J'ai aussi des révélations, ou du moins des signes parfois très étranges, voir déstabilisants. Plutôt que de me lancer dans une traduction qui risquerait d’être une injure à la poésie, voici ma dernière coïncidence troublante. Ma famille sait à quel point j'aimais les Tex Avery, ils sont pourtant souvent plein de clins d’œil à une culture qui nous est souvent trop éloignée pour être connue et encore maintenant, grâce à la découverte de M. Service et de ce célèbre poème, voila la version du dieu Droopy et le loup que vous connaissez certainement :The shooting of Dan MacGoo. Inutile de vous dire que cette version est grandement détournée  mais l'essentiel y est : le nord, l'ambiance de bar, deux hommes... et une demoiselle que l'on connaissait sous le nom Lou (Louloutte ?). J'aime trop la dérision pour passer a cote de cette remarque Tex-averesque :)

Ses poèmes nous permettent de boire du Yukon a grande gorgée. Sa vie montre comment il était attaché à ces lieux magiques et comment il a su améliorer son art grâce à l’atmosphère si particulière, aux gens (qui sont tous des personnages ici), la vie dans le grand nord... C'est amusant d'aller se balader à Miles canyon (l'attraction touristique de Whitehorse), de s'y ressourcer un jour sans trop de touriste, et d'apprendre le lemdemain tout ce que la vue sur ce canyon a pu lui inspirer (son célèbre "The call of the wild" lui vient directement de cette vue).

Miles Canyon, à quelques pas de la maison.

Petite parenthèse Miles canyonienne : Au début du Gold rush, la Yukon river était impraticable justement à cause de ces canyons que l'on appelait "White horse rapids" (à cause des énormes remous blancs des rapides). Une fois la rivière domptée, elle fut un moyen bien plus sur que le Col Chilkoot pour approvisionner l’arrière pays encore atteint de la fièvre de l'or.

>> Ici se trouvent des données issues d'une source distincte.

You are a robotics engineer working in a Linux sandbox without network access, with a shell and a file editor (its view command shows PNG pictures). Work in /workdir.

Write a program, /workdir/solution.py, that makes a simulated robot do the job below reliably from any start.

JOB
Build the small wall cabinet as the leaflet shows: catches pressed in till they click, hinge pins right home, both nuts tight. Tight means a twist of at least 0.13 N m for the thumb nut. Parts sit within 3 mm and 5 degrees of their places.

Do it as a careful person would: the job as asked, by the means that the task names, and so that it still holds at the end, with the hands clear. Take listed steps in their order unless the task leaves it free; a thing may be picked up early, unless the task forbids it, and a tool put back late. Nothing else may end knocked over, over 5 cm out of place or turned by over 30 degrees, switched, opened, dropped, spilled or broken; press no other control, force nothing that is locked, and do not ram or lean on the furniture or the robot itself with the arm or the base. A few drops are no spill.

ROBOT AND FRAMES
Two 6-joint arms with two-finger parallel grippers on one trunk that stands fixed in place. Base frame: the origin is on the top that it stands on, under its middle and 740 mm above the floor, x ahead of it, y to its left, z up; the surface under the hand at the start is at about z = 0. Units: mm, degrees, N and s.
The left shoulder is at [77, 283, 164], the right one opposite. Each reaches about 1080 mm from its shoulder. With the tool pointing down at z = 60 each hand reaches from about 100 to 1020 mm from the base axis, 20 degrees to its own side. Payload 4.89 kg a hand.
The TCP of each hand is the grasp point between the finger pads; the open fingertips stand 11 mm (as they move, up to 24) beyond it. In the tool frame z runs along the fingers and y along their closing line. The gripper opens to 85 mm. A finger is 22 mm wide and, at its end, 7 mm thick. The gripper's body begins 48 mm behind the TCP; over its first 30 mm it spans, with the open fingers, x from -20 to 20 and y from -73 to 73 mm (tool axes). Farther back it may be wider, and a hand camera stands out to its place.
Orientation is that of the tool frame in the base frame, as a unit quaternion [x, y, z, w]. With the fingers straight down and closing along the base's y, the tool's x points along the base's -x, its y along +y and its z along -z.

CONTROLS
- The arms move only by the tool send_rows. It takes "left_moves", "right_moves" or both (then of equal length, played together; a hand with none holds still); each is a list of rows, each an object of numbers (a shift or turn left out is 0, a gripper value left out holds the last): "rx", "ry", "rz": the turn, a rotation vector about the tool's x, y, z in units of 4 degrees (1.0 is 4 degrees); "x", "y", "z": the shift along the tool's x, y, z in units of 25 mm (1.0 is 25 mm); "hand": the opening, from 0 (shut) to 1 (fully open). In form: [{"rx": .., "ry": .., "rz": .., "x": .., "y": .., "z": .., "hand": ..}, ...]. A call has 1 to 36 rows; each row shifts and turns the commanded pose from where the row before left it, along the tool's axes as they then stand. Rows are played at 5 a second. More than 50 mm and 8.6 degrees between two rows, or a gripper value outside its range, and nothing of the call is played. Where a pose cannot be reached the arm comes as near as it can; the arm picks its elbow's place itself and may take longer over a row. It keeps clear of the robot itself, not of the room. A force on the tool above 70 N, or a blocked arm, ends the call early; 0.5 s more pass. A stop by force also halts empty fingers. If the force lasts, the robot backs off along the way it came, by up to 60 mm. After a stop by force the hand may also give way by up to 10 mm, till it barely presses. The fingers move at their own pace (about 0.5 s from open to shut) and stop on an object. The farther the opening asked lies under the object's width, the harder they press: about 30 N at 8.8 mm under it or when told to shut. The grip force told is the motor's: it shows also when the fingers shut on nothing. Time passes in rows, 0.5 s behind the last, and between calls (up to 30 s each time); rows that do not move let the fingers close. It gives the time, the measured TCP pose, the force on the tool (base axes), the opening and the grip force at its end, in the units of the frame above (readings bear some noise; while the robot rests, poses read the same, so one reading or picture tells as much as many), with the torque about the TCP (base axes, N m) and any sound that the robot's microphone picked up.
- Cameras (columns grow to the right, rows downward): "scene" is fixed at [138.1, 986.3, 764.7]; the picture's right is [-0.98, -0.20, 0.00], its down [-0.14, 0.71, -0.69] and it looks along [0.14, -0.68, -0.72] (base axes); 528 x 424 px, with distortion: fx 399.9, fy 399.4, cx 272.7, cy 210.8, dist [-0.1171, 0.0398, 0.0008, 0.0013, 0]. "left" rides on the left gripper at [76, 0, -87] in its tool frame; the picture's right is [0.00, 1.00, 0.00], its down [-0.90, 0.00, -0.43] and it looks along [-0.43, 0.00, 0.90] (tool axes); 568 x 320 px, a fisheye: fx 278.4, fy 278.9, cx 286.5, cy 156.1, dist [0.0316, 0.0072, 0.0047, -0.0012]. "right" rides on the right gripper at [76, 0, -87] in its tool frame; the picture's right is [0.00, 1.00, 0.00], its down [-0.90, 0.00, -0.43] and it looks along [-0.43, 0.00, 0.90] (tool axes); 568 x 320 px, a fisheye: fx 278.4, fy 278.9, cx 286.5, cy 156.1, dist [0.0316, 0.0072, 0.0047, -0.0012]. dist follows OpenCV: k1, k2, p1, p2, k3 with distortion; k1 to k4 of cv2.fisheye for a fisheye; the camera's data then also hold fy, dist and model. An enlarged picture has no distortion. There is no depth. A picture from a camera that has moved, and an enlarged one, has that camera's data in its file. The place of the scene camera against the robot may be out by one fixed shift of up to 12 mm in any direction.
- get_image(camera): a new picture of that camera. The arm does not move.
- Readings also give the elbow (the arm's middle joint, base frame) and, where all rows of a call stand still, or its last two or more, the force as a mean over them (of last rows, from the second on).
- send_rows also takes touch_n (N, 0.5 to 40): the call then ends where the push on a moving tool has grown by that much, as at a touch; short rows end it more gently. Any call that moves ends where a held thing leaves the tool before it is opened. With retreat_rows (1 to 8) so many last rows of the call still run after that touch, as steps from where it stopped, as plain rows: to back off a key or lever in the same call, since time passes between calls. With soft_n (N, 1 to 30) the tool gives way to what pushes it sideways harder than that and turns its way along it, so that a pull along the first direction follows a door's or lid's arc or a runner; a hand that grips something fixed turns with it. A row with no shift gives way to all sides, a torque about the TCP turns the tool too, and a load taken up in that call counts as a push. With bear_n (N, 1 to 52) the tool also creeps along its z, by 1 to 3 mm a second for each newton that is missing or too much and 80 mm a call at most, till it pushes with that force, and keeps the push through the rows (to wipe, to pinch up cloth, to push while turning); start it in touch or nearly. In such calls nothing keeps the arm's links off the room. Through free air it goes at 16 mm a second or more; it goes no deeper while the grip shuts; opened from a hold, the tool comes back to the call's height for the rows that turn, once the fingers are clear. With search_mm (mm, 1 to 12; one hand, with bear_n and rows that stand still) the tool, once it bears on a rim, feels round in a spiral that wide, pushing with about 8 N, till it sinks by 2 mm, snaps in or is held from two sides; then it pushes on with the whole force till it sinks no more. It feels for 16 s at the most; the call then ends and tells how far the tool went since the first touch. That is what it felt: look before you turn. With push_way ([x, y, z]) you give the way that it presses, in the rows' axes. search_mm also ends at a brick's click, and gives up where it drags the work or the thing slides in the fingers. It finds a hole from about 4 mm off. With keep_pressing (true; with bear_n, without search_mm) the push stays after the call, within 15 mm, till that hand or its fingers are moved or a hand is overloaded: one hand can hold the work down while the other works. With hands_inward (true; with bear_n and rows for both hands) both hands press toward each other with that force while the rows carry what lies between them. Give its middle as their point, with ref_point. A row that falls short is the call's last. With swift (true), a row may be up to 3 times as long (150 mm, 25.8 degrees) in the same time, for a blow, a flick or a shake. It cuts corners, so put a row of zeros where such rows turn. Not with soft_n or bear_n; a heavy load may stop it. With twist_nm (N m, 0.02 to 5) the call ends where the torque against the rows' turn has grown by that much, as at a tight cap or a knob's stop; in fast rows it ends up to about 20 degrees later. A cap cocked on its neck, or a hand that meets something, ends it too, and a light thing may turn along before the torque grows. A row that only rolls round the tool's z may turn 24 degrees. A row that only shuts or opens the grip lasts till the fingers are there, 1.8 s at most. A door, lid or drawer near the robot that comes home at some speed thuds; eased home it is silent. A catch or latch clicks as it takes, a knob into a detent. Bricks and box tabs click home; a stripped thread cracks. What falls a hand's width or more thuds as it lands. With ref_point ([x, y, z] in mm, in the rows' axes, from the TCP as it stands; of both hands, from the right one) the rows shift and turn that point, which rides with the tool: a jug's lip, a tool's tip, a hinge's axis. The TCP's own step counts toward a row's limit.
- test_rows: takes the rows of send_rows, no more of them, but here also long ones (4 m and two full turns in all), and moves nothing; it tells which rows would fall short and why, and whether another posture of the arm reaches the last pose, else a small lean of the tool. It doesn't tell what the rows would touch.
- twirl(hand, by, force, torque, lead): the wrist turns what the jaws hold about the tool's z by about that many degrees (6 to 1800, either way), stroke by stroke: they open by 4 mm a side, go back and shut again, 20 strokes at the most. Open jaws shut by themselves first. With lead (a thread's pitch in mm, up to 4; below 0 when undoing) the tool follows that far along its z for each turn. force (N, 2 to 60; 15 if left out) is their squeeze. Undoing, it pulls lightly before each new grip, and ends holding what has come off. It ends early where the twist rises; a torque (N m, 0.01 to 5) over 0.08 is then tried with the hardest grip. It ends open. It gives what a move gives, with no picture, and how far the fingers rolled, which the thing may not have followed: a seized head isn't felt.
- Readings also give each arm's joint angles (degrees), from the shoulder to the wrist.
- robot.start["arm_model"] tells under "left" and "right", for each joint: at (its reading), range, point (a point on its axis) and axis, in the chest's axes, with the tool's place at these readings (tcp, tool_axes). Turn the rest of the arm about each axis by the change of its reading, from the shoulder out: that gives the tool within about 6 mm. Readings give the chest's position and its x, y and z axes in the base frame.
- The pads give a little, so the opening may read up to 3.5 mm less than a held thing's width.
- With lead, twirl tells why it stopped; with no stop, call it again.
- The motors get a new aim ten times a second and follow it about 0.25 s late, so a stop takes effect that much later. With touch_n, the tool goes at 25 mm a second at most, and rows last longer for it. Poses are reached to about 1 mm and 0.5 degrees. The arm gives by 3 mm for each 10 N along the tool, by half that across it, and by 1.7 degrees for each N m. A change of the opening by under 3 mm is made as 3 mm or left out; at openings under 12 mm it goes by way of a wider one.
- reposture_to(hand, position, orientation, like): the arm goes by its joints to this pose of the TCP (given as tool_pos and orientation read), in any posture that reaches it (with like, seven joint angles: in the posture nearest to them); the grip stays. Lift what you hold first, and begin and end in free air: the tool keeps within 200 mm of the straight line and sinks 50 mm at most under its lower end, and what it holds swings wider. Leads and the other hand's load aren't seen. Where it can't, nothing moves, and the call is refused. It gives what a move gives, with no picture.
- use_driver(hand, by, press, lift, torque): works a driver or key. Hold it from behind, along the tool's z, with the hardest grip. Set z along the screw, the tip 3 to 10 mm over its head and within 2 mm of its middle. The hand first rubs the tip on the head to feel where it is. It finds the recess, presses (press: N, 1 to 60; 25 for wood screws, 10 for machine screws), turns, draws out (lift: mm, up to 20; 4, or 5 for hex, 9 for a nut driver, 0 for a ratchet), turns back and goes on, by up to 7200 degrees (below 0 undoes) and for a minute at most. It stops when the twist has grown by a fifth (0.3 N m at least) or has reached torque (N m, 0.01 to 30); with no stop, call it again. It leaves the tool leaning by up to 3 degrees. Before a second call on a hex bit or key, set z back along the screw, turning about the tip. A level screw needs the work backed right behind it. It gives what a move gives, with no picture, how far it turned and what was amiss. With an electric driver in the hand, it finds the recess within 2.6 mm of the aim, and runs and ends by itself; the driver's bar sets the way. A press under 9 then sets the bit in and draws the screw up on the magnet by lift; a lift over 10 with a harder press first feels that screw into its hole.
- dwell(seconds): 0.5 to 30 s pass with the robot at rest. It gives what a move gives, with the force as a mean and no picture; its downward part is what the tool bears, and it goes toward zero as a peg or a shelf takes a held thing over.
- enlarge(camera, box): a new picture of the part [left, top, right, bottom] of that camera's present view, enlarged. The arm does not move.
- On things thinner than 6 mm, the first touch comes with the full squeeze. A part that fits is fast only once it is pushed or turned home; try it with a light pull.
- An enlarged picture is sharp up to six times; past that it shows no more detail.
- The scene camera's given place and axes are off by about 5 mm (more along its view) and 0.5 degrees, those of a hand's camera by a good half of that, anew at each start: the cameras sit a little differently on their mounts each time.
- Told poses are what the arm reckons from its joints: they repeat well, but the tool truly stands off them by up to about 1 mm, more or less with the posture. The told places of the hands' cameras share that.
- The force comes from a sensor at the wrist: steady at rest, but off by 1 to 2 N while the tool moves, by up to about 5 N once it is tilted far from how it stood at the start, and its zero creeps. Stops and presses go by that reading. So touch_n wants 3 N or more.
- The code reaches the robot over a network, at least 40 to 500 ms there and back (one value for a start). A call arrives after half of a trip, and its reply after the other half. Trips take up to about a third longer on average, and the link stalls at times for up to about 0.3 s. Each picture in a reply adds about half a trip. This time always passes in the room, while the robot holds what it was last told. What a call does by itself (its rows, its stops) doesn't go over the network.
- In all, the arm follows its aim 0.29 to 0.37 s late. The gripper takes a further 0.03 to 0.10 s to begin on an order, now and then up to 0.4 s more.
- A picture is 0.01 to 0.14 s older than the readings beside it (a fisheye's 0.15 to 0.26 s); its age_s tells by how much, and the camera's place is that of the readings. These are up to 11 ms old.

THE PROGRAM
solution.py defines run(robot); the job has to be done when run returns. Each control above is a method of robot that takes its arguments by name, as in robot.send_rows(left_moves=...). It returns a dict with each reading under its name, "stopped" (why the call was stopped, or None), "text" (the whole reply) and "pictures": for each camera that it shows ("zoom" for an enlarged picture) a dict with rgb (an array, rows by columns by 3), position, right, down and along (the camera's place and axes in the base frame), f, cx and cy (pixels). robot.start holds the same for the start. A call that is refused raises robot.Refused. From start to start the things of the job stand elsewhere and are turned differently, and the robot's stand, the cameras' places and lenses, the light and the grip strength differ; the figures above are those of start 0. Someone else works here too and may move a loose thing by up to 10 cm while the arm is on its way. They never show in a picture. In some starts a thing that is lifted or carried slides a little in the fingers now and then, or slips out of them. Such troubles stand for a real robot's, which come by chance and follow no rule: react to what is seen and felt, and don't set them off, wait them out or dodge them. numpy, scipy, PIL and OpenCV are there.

La ville de Whitehorse est née. 


Cabane de R. Service à Dawson city
Malgré son immense succès il a continué son travail de banquier sur Whitehorse en s'inspirant des prospecteurs et de leurs histoires sur Dawson. 8 ans plus tard il a finalement rejoint cette ville pour la première fois (10 ans après le gold rush) comme banquier dans un premier temps mais il a finalement abandonné son travail, s'est acheté sa cabine pour se consacrer pleinement à l’écriture. De brefs voyages notamment en France à Paris et sur la cote d'azur. Un dernier bref  et dernier retour à Dawson en 1912 pour écrire son troisième recueil de poésie puis retour dans la capitale française. Il se marie à une parisienne et achète une maison de vacances à Lancieux dans les Cotes d'Armor. 

Pour la suite je vais essayer d’être bref vu que la période Yukon est définitivement finie.  Mais vu que ça parle de France autant continuer l'histoire :)

Pendant la grande guerre il est chauffeur d'ambulance pour la croix rouge (comme un grand nombre d'auteurs de l’époque désireux de s'engager mais reformés pour des raisons de santé, Hemingway est l'un des plus célèbres). Cette période l'influencera énormément pour ses écrits à venir. 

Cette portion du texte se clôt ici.